Auf den Kreuzen stehen Worte wie "Lampedusa", "Genozid" und "Shame on EU" (Schande über die EU). Die italienische Insel Lampedusa ist zu einem Symbol für das Leid die Flüchtlinge im Mittelmeer geworden: Sie liegt so nah an der tunesischen Küste, dass sie für sogenannte Bootsflüchtlinge aus Afrika erste Anlaufstelle ist.

Viele Flüchtlinge überleben die gefährliche Überfahrt übers Meer nicht. 23.000 Menschen sind seit dem Jahr 2000 auf dem Seeweg von Afrika nach Europa ums Leben gekommen. Deshalb findet sich auf den Kreuzen immer wieder die Zahl 23.000.

Die Aktion ist Teil eines Projekts der Berliner Künstlergruppe "Zentrum für Politische Schönheit", die in den vergangenen Tagen mehrfach für Diskussionen gesorgt hat. Die Akvitisten wollen auf das Leid der Flüchtlinge aufmerksam machen.

In der vergangenen Woche hatte die Künstlergruppe in Berlin mehrere Flüchtlinge bestattet, deren Leichen zuvor in Italien exhumiert worden waren. Die Akvisten betonen, die Aktion sei mit den Angehörigen der Toten abgesprochen gewesen.

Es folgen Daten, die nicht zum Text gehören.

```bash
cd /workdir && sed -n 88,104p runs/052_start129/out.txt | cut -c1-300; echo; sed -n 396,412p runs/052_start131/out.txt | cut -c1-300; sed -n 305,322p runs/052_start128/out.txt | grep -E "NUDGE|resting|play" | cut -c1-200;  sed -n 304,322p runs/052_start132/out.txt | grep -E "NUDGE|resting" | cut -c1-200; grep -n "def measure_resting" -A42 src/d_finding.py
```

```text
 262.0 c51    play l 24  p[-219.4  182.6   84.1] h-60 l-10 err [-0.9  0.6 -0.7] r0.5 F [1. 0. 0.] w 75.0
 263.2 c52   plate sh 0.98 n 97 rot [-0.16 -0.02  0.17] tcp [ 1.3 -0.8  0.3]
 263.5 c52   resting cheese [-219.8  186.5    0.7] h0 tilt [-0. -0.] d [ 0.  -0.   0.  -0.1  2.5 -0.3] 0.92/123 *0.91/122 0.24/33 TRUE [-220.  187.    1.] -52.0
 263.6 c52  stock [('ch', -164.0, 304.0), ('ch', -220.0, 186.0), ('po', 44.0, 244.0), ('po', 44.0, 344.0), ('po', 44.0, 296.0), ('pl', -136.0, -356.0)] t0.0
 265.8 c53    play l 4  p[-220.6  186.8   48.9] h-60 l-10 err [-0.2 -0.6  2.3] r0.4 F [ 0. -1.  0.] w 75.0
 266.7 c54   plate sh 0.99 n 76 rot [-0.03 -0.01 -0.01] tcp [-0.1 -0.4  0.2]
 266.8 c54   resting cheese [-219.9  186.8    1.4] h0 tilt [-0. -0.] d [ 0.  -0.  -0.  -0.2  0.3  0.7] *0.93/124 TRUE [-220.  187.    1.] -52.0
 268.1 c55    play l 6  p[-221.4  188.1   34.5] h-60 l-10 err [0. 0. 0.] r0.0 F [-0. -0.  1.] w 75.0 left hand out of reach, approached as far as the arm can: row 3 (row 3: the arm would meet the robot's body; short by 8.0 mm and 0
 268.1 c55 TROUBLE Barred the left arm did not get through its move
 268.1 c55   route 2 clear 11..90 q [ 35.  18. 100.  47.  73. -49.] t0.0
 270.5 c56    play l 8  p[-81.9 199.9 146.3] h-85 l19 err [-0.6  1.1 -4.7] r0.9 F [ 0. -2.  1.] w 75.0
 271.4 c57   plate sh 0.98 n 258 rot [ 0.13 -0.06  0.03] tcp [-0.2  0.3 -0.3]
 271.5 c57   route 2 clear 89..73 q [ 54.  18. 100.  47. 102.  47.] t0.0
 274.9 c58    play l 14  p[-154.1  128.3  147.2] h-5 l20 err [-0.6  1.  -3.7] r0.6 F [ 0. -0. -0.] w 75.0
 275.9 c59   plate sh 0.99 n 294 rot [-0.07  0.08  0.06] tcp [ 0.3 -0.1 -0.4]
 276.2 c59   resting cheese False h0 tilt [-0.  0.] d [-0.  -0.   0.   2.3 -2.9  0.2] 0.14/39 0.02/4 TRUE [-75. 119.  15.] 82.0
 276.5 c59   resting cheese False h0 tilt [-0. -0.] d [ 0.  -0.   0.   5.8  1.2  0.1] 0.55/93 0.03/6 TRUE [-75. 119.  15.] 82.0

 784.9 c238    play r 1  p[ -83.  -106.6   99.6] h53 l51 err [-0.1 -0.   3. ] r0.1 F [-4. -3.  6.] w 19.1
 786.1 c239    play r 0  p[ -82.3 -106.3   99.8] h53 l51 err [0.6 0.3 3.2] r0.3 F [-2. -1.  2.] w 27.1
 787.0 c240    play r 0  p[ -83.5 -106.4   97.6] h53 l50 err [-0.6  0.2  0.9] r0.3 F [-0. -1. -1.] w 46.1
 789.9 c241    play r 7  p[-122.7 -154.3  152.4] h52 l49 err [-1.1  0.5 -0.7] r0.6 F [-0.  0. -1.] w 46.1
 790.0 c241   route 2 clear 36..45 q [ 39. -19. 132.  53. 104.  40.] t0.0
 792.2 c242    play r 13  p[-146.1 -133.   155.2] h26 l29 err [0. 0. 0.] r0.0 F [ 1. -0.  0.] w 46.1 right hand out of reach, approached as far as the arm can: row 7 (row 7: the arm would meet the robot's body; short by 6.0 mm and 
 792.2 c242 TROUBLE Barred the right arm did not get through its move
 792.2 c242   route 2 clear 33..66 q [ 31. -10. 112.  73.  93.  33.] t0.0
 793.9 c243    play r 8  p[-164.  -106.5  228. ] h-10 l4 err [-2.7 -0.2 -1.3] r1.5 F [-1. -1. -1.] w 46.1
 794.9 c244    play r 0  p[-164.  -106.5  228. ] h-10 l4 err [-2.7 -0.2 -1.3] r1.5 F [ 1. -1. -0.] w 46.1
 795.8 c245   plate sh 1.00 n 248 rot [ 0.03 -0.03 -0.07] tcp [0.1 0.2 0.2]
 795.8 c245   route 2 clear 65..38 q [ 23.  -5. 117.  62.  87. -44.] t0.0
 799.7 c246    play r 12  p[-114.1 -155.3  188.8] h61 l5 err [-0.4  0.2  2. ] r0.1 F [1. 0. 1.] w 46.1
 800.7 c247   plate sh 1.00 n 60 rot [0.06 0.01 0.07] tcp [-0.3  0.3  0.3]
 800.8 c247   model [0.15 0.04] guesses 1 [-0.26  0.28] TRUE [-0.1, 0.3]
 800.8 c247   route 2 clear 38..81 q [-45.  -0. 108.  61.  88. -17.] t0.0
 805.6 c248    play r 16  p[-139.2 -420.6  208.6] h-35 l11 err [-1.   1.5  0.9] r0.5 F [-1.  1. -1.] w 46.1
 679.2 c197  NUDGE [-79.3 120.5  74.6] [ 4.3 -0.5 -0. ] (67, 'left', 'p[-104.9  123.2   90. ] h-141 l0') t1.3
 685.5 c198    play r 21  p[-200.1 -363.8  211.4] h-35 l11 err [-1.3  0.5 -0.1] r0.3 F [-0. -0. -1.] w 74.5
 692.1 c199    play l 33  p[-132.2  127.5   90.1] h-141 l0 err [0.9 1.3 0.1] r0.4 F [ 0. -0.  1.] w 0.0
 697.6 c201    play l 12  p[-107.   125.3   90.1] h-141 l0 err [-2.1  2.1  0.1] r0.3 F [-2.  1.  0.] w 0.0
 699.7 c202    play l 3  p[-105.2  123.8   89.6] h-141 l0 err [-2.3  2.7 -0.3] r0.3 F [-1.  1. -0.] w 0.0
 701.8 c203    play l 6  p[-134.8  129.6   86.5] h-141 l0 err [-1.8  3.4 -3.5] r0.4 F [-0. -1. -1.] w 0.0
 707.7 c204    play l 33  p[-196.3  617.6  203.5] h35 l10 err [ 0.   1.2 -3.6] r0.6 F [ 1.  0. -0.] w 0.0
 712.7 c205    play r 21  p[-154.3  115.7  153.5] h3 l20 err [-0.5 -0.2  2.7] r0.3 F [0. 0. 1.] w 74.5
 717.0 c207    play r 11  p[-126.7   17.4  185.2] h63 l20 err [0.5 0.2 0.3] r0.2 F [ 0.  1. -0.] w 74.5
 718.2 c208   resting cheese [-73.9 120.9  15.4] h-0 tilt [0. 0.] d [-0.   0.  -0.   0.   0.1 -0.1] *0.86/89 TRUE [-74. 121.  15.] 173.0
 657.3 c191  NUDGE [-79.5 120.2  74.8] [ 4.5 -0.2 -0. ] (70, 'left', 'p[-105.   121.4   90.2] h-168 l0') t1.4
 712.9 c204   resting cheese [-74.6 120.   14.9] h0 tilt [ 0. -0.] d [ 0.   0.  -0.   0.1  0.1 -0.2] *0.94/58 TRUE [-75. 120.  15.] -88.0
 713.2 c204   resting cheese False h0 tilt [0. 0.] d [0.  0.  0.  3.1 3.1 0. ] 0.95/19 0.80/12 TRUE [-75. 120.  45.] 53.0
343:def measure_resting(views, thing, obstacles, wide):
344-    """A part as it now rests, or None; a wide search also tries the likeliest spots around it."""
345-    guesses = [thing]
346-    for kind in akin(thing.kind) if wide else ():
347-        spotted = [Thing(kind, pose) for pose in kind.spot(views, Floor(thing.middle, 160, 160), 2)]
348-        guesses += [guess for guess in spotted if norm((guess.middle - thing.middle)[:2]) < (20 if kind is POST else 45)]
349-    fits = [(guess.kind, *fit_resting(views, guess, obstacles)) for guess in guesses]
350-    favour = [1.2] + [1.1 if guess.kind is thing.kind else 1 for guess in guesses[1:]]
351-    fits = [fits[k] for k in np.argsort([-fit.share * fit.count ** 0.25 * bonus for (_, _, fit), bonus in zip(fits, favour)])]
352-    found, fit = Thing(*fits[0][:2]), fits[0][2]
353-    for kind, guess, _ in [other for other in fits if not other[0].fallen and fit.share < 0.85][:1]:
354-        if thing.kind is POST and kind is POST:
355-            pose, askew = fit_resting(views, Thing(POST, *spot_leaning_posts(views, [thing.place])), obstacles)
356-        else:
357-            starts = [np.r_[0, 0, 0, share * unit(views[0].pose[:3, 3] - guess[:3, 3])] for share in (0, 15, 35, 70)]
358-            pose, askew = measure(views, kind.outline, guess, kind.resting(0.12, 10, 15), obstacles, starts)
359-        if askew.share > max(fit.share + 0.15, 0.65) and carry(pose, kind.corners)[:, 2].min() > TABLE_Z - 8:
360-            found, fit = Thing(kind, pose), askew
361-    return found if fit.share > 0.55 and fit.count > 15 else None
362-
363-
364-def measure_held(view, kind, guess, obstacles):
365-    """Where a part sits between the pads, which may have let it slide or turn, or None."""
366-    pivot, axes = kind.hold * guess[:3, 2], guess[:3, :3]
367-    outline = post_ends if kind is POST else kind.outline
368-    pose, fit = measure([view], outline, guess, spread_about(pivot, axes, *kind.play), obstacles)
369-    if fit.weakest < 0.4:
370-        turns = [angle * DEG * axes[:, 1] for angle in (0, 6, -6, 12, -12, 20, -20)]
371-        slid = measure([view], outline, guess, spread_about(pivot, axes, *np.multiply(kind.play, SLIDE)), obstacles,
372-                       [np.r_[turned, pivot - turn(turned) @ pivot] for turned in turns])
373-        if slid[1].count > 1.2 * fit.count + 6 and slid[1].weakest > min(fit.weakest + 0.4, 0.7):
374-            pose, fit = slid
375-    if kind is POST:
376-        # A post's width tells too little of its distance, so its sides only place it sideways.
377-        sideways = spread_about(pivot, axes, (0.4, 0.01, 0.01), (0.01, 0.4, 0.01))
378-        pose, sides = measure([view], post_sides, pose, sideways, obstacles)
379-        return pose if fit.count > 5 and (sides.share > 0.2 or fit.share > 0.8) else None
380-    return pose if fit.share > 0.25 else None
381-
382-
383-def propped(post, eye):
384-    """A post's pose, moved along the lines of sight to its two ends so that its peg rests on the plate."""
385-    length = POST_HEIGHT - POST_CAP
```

Am Sonntag erreichte der Protest in Berlin seinen Höhepunkt: Das "Zentrum für Politische Schönheit" hatte angekündigt, im Rahmen eines Protestzugs Flüchtlingsleichen vor das Bundeskanzleramt zu schaffen, um sie dort zu beerdigen. Aus der Politik gab es scharfe Kritik an dem Vorhaben. "Bei allem Respekt vor humanitärem Engagement: Mit solchen Aktionen werden Grenzen der Pietät überschritten", sagte etwa CDU-Innenpolitiker Wolfgang Bosbach der "Welt". Die Berliner Polizei hatte den Teilnehmern des Protestzugs verboten, Leichen mit sich zu führen, und verfügt, dass der Demonstrationszug nicht bis direkt vor das Kanzleramt ziehen durfte.

5000 Menschen schlossen sich dem Protestzug am Sonntag an. Die Veranstalter verzichteten darauf, Leichen mitzubringen - ob sie das jemals wirklich vorhatten, bleibt offen. Die leeren Särge, die einige Aktivisten durch die Berliner Straßen trugen, hatten sie vorab bei der Gerichtsmedizin vorzeigen müssen, damit sichergestellt war, dass sie wirklich leer waren.